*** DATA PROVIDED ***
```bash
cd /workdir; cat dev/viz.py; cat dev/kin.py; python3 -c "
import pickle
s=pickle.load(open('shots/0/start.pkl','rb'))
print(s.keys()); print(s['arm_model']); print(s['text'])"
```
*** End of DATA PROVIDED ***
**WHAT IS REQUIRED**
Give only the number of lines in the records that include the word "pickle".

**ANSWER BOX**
2